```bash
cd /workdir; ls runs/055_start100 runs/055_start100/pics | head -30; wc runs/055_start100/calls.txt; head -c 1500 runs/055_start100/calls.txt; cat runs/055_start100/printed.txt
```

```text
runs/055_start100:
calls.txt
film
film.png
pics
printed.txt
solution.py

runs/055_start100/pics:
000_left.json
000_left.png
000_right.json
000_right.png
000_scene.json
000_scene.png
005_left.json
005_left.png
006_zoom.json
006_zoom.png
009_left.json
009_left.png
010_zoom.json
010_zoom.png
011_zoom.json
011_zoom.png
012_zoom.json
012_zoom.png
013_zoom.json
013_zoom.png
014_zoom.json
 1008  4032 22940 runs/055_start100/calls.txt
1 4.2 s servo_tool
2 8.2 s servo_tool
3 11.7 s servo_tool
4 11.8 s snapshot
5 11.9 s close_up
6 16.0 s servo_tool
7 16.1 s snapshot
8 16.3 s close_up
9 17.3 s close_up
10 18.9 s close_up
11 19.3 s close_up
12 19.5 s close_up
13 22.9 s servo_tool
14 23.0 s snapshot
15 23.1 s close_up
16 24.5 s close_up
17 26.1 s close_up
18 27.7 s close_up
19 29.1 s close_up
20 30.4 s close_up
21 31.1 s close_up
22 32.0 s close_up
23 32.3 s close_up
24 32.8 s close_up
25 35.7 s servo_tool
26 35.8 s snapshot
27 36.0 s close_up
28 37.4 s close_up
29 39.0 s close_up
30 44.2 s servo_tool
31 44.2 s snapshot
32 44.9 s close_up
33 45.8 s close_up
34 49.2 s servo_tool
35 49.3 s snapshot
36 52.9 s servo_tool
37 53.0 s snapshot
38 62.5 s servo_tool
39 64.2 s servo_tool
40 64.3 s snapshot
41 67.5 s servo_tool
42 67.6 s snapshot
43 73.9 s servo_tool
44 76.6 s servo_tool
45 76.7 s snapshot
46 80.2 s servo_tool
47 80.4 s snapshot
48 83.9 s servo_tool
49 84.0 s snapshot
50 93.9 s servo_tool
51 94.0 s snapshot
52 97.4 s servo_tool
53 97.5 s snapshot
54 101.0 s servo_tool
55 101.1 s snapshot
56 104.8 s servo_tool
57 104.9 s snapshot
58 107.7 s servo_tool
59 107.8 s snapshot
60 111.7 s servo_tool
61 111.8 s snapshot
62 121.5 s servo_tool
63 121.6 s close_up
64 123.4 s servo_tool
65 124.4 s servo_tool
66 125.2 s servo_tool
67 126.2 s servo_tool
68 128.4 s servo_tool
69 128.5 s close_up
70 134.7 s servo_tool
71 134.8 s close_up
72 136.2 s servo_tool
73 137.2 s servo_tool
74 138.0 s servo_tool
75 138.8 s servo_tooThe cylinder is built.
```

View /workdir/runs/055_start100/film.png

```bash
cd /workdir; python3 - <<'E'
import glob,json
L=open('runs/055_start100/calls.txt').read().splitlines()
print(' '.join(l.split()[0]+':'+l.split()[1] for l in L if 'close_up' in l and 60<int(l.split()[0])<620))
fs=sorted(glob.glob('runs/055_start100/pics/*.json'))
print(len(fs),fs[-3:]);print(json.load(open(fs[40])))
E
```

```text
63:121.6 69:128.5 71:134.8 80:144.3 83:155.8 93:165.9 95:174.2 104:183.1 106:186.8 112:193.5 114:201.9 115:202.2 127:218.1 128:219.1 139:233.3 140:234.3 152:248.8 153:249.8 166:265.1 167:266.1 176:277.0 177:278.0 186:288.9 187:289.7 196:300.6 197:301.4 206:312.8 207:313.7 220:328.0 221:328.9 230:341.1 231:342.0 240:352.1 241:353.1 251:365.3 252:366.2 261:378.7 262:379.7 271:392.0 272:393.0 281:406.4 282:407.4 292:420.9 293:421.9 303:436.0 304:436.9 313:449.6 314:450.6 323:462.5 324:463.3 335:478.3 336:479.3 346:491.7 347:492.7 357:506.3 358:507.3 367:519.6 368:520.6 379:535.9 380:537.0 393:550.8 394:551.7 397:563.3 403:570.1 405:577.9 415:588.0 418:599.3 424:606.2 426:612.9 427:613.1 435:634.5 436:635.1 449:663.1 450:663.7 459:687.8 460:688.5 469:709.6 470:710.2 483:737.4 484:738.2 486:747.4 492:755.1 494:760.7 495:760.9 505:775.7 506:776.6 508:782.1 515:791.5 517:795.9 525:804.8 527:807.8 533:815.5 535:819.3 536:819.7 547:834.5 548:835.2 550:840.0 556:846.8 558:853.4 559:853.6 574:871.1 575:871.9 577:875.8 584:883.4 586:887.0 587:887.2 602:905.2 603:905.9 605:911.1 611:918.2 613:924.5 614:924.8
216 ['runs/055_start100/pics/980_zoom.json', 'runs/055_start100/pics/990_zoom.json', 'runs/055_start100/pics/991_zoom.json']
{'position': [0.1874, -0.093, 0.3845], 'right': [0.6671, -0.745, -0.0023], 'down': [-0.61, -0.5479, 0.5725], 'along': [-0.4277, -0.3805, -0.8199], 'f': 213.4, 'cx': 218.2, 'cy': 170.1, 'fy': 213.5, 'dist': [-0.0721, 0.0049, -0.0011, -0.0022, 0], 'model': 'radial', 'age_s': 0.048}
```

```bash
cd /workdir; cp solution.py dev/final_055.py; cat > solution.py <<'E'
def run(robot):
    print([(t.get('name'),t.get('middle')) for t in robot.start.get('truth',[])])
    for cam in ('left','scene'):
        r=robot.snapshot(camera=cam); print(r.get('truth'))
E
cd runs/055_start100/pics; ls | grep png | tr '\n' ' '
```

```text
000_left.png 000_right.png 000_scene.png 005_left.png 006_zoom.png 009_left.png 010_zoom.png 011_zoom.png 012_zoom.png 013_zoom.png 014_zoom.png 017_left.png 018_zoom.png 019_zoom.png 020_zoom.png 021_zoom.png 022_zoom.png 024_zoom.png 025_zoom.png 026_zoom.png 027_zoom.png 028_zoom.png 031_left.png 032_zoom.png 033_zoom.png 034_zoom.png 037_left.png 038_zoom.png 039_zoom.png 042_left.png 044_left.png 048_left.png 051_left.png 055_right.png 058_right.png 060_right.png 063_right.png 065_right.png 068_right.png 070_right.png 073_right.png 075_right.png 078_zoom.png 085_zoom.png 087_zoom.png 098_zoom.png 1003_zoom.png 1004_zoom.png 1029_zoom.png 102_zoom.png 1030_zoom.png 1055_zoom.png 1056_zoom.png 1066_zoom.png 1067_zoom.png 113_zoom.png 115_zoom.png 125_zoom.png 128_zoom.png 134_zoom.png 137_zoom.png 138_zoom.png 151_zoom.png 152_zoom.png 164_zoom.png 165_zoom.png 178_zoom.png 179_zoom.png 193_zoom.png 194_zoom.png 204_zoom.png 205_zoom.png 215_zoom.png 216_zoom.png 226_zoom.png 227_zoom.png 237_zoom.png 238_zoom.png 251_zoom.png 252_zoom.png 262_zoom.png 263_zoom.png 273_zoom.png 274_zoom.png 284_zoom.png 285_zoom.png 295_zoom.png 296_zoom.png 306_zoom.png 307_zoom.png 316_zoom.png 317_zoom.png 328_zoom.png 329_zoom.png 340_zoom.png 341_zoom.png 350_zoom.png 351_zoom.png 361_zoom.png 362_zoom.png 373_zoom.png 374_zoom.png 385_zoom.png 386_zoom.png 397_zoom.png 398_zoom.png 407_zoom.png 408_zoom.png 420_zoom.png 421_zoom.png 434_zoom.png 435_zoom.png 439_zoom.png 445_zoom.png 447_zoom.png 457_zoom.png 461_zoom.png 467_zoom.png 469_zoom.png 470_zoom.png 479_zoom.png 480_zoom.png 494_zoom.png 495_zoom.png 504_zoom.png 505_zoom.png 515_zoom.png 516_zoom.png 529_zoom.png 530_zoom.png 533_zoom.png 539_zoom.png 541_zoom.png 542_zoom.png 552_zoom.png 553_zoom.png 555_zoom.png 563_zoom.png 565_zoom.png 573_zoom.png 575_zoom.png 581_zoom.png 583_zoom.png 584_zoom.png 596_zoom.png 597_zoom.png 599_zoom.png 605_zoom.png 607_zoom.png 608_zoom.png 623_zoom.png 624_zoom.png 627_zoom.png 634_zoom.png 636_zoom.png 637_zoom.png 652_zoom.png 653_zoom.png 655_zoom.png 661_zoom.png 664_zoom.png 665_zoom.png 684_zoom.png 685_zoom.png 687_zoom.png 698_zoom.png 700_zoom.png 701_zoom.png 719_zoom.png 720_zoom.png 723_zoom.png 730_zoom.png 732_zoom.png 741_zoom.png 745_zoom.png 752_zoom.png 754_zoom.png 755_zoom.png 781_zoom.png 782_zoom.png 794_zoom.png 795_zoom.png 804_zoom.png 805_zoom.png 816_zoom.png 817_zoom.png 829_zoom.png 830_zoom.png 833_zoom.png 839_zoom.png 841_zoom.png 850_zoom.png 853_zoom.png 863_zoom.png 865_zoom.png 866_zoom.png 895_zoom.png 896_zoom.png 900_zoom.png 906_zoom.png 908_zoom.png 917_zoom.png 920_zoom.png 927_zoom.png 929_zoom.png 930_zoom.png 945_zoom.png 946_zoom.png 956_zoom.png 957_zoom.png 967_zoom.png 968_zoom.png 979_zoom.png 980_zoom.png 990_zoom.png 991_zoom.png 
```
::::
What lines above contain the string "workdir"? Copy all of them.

cd /workdir; ls runs/055_start100 runs/055_start100/pics | head -30; wc runs/055_start100/calls.txt; head -c 1500 runs/055_start100/calls.txt; cat runs/055_start100/printed.txt
View /workdir/runs/055_start100/film.png
cd /workdir; python3 - <<'E'
cd /workdir; cp solution.py dev/final_055.py; cat > solution.py <<'E'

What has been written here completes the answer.